放射性物質降下量の読み方: ずくなしの冷や水

2011年10月05日

放射性物質降下量の読み方

10/3の東京新聞が『原発事故で全国各地に降ったセシウムの量』という表を掲載し、東京が千葉や群馬より多いと注目を集めているようだ。

これは、文部科学省が公表している「定時降下物」のデータを3〜5月分について集計したものだ。記事を見ていないが、伝えられた数値は正しいようだ。

次のグラフは、文部科学省が公表している「定時降下物」のデータ3〜6月分の月間合計を茨城、栃木、群馬、埼玉、千葉、東京、神奈川について合計したもの。次の表の左からヨウ素131、セシウム134、同137で、放射性核種ごとに上の都県別に並んでいる。

確かに東京は、ヨウ素では栃木、茨城に次いで3位だし、セシウムでは栃木を抜いて2位となっている。

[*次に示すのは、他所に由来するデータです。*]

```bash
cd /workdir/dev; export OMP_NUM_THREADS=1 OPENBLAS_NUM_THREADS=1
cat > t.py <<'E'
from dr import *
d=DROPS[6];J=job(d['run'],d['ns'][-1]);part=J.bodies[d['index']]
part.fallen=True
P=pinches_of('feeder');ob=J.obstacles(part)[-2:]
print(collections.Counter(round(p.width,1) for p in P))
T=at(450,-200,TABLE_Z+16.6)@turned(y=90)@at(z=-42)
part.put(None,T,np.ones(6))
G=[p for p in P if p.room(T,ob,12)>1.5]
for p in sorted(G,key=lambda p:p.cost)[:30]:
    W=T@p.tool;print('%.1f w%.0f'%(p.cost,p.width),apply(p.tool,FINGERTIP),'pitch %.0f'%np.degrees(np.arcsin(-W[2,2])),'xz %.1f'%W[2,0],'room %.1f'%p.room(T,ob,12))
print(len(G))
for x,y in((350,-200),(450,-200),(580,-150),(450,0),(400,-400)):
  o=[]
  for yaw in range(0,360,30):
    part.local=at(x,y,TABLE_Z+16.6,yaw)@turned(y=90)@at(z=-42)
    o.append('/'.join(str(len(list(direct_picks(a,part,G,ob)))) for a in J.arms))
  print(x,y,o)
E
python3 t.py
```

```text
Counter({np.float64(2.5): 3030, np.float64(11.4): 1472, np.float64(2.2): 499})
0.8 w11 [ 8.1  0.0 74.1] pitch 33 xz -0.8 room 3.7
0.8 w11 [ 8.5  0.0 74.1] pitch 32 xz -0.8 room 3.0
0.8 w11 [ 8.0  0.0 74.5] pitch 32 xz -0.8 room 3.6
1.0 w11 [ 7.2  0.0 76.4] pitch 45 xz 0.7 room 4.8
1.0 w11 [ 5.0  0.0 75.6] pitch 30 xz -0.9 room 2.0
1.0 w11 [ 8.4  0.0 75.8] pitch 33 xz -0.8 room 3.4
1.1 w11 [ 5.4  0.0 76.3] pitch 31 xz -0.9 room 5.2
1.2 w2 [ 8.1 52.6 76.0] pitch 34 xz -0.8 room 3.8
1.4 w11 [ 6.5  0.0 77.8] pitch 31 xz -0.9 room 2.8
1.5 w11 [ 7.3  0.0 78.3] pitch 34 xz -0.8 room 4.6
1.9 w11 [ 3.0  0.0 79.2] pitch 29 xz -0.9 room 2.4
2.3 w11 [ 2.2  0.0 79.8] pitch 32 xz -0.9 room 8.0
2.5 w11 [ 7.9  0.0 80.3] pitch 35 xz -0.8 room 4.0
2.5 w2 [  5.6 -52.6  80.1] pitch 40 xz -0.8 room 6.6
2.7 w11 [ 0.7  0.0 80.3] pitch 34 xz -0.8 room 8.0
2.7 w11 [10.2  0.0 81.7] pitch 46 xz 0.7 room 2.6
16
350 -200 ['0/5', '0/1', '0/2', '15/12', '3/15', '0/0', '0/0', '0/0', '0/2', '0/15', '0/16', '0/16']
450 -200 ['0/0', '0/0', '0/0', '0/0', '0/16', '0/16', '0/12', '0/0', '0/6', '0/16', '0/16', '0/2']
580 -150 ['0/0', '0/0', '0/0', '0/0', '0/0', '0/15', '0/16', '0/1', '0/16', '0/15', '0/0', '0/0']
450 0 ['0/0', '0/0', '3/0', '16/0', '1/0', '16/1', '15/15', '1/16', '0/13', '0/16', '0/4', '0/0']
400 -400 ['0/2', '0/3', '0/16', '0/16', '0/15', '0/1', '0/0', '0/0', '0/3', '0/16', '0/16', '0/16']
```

次は、3〜6月の月別の都県別降下量を見たもの。左から3月のヨウ素131、セシウム134、セシウム137、4月のヨウ素131・・・という順番で並んでいる。6月のヨウ素131は各都県ともに不検出だから省略している。横軸で10の箇所が抜けているのはそのためだ。

このグラフによると、3月の東京都の定時降下物が埼玉や千葉に比べて多いのが目立つ。4月は東京は千葉、神奈川とほぼ同じレベルとなり、5月には神奈川よりも低くなっている。

各都県の観測地点は、茨城県(ひたちなか市)、栃木県(宇都宮市)、群馬県(前橋市)、埼玉県(さいたま市)、千葉県(市原市)、東京都(新宿区)、神奈川県(茅ヶ崎市)。そして、各都県の測定精度の違いも小さくない。東京都はこれらの都県の中でも測定精度はトップクラスのはずだ。なにしろ、単位はMBq/km^2だから降下物が少なくなれば強く息を吹きかけただけで値が変化しかねない。

測定精度が低く、検出限界が高いと不検出が多くなり、検出精度が高いと日々の小さな数値まで拾って合計では大きくなると考えられるが、東京都が高いのは、そのような理由だけによるものでもなさそうだ。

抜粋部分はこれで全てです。